Excellent commentary, Sally.
What it all boils down to is that there are too many chiefs and not enough front line workers and equipment, and yet, the very weary and burnt-out front line workers are challenged “to do more with less.” In Canada, we have an ENORMOUS healthcare bureaucracy with HIGHLY paid bureaucrats at the top–and the rationed gravy pours from the top down through the system, leaving an inadequate amount to moisten the mashed potatoes at the bottom of the pile (if you’ll pardon the metaphor). Here, it is government which restricts the supply of adequate healthcare, by spreading the gravy on the bureaucracy.

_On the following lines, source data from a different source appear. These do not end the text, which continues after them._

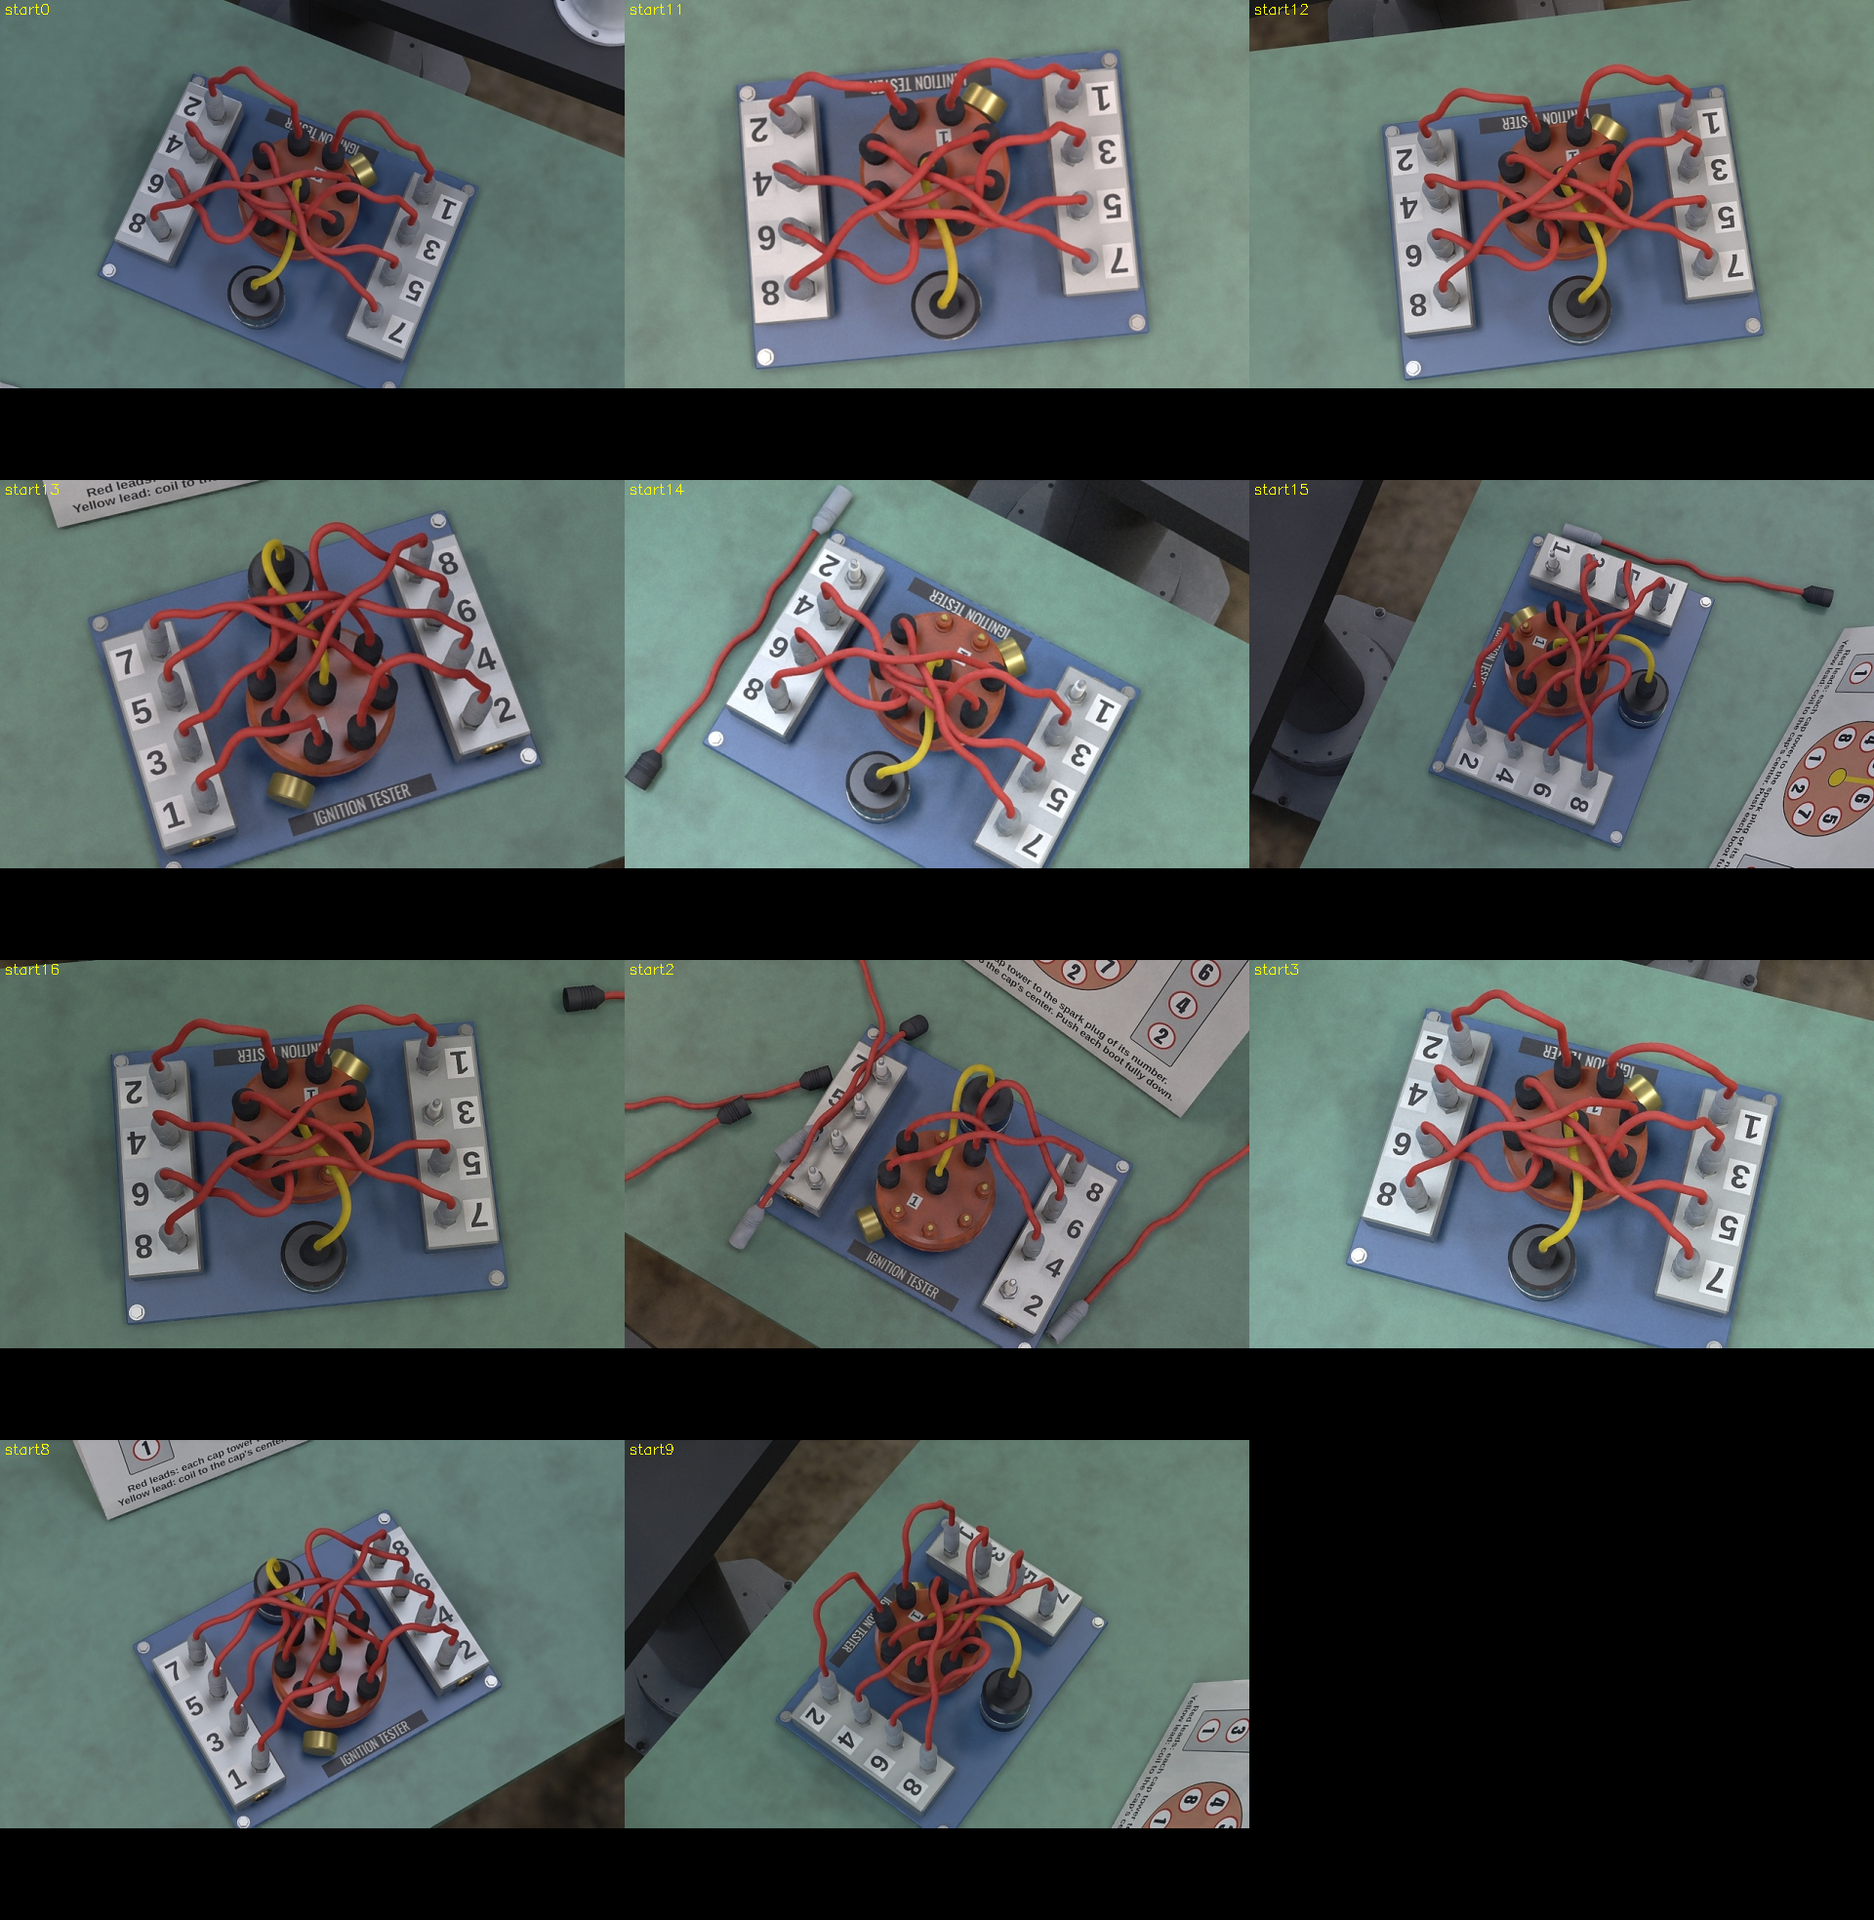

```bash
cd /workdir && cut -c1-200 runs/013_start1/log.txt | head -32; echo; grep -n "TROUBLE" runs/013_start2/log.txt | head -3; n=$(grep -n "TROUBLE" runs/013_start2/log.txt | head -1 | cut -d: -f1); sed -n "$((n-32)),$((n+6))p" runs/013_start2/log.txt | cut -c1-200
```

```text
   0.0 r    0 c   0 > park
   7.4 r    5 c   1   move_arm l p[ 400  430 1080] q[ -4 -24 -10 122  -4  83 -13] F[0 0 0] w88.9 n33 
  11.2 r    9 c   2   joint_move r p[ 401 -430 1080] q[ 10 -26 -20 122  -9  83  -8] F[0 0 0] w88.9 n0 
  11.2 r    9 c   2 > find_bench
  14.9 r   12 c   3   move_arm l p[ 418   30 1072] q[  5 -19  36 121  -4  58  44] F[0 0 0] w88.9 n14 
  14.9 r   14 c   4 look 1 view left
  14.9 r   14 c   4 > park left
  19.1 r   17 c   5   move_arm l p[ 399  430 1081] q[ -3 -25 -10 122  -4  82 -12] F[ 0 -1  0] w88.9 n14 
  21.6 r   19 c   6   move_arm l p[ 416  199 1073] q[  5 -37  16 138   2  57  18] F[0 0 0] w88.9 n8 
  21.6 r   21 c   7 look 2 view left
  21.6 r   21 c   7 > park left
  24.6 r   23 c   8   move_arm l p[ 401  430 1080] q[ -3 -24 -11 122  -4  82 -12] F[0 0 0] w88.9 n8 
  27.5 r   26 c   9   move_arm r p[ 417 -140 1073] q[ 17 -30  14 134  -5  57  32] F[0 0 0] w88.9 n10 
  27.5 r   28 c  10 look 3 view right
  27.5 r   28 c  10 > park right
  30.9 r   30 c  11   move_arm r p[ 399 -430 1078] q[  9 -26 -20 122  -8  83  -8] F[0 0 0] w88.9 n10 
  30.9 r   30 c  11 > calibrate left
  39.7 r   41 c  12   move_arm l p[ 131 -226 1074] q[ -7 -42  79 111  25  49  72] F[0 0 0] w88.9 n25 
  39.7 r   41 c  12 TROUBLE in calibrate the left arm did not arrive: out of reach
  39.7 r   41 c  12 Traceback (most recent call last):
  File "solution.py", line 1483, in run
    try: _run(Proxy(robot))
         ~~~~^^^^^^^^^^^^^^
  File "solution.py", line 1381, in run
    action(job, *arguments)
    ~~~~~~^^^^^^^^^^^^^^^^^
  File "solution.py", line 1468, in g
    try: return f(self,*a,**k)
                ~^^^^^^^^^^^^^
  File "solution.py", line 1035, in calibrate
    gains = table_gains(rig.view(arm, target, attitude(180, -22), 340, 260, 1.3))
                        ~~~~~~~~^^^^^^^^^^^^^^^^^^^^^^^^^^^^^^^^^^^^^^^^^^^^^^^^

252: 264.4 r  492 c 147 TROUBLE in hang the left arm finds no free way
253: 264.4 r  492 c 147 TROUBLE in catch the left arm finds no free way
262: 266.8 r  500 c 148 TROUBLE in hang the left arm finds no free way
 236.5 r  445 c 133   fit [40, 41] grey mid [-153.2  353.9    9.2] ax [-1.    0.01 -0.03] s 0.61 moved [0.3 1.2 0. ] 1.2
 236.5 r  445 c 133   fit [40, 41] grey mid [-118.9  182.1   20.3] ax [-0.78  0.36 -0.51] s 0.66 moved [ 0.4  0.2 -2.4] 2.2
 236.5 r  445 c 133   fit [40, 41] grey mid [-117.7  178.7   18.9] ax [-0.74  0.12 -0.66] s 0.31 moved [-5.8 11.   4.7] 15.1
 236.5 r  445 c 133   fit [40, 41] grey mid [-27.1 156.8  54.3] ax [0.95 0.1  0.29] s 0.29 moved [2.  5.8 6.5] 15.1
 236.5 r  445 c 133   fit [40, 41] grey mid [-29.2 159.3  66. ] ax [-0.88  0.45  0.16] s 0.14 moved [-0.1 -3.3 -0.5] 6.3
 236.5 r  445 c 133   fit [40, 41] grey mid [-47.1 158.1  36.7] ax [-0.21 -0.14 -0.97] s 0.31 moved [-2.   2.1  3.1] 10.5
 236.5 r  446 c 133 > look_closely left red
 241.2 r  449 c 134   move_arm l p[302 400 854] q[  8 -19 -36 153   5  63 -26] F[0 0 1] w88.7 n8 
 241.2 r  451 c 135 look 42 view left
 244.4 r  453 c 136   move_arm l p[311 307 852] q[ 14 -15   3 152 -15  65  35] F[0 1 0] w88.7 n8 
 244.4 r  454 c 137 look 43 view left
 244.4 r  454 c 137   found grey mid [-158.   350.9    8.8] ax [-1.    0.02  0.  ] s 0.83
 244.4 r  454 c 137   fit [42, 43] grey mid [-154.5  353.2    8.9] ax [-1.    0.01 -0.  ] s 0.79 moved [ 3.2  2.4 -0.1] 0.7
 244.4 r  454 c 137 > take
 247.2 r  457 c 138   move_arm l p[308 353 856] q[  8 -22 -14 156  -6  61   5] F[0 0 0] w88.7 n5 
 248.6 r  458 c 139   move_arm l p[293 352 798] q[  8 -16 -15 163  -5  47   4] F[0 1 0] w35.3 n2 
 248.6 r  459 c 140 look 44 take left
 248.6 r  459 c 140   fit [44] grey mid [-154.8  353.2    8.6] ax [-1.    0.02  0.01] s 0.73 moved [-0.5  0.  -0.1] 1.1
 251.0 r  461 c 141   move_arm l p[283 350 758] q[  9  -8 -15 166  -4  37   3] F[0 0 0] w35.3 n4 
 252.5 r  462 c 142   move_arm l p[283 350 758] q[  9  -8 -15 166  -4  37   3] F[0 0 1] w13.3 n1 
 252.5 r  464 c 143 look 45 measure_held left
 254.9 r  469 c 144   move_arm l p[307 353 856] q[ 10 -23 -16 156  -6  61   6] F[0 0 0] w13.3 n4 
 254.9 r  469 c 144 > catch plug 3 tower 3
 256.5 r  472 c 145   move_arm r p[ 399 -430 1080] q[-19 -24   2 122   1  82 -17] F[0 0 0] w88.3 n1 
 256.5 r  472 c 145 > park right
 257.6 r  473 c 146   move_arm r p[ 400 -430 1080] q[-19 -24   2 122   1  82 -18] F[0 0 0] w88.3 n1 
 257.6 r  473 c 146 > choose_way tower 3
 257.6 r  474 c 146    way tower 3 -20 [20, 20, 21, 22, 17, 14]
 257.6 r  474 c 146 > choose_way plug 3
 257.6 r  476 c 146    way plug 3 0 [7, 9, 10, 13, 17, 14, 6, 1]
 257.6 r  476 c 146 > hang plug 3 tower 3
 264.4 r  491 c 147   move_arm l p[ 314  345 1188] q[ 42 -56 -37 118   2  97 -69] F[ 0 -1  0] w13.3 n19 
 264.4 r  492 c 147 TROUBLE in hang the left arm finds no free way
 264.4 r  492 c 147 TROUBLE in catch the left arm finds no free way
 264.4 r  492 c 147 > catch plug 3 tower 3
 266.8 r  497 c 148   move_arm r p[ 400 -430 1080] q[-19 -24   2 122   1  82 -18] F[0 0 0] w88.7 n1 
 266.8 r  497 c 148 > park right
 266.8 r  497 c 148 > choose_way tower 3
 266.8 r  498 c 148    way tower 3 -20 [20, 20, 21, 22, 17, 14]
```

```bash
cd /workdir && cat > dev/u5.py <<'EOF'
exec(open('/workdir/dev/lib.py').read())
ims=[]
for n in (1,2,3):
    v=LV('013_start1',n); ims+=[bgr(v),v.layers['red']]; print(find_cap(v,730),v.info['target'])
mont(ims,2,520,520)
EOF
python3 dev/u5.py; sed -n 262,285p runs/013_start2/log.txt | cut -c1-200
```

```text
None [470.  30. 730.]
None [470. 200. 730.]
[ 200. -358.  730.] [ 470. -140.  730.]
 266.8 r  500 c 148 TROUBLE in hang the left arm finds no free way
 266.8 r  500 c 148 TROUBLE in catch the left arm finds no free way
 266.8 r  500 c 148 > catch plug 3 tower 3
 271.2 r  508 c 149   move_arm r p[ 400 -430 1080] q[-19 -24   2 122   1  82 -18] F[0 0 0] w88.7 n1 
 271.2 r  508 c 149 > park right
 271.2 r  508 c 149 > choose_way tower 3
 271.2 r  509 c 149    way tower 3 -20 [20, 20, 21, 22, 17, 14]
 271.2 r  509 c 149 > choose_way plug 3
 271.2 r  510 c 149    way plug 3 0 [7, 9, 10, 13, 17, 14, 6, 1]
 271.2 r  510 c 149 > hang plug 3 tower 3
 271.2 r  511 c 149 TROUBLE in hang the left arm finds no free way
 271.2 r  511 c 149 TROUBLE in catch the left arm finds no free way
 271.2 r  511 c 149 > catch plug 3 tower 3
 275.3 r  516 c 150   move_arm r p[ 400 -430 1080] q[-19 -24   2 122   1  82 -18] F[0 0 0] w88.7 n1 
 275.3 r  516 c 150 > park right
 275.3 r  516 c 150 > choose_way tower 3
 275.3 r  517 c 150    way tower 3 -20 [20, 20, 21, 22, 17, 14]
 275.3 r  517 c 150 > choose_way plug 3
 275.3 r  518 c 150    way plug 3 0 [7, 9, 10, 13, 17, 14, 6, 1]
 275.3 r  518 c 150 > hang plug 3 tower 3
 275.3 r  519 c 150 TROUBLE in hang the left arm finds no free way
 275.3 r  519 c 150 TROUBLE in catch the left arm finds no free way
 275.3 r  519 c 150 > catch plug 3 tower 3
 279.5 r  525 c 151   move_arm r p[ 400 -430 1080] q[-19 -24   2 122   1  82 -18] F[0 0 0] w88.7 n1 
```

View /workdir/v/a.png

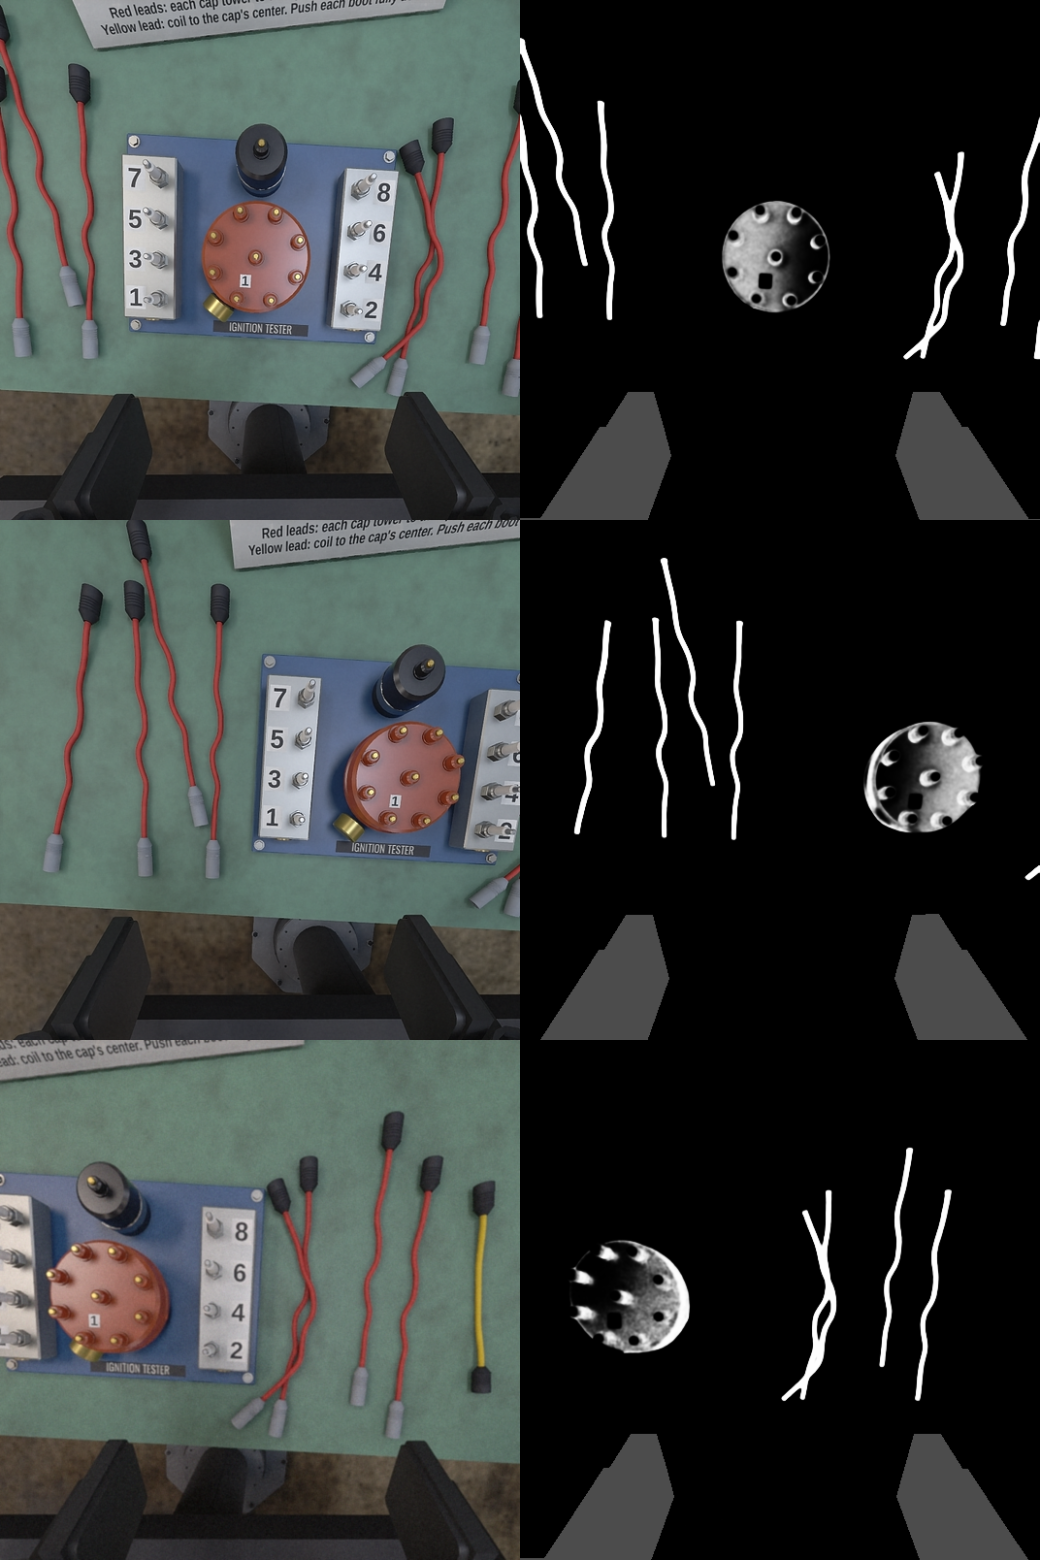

On the other hand, it could be worse. In the States, it is the absolutely awful insurance maze bureaucracy, and the medical corporations controlling the for-profit institutions, that mashes the potatoes into dry pulp (read the doctors, nurses and healthcare workers, along with the patients). By restricting the supply from their side of things, (while making sure that the system is VERY profitable for their corporations’ stockholders) they arrive at approximately the same or even worse place as our system. I have heard from American friends how difficult it is to get adequate homecare there. Their system is quite broken, leaking exhausted and discouraged workers like a sieve. The Obama Administration’s “Affordable Care Act” is a joke. (The Act was actually written by the healthcare insurance industry, by the way). With its HUGE up-front deductibles, a vast number of middle class workers and retirees say that they simply cannot afford to get sick.
Both systems have moral hazards built in and both systems destroy the lives and dignity of the most vulnerable.
I read an article written by an anonymous doctor who had worked here and in the States. The article was urging specific reforms, now that he is back in Canada. (Does anyone in government actually listen to those who work on the front line of the system?) Will his words be heeded? Hope so.
My two cents’ worth while the gravy is still somewhat warm, but getting colder by the minute.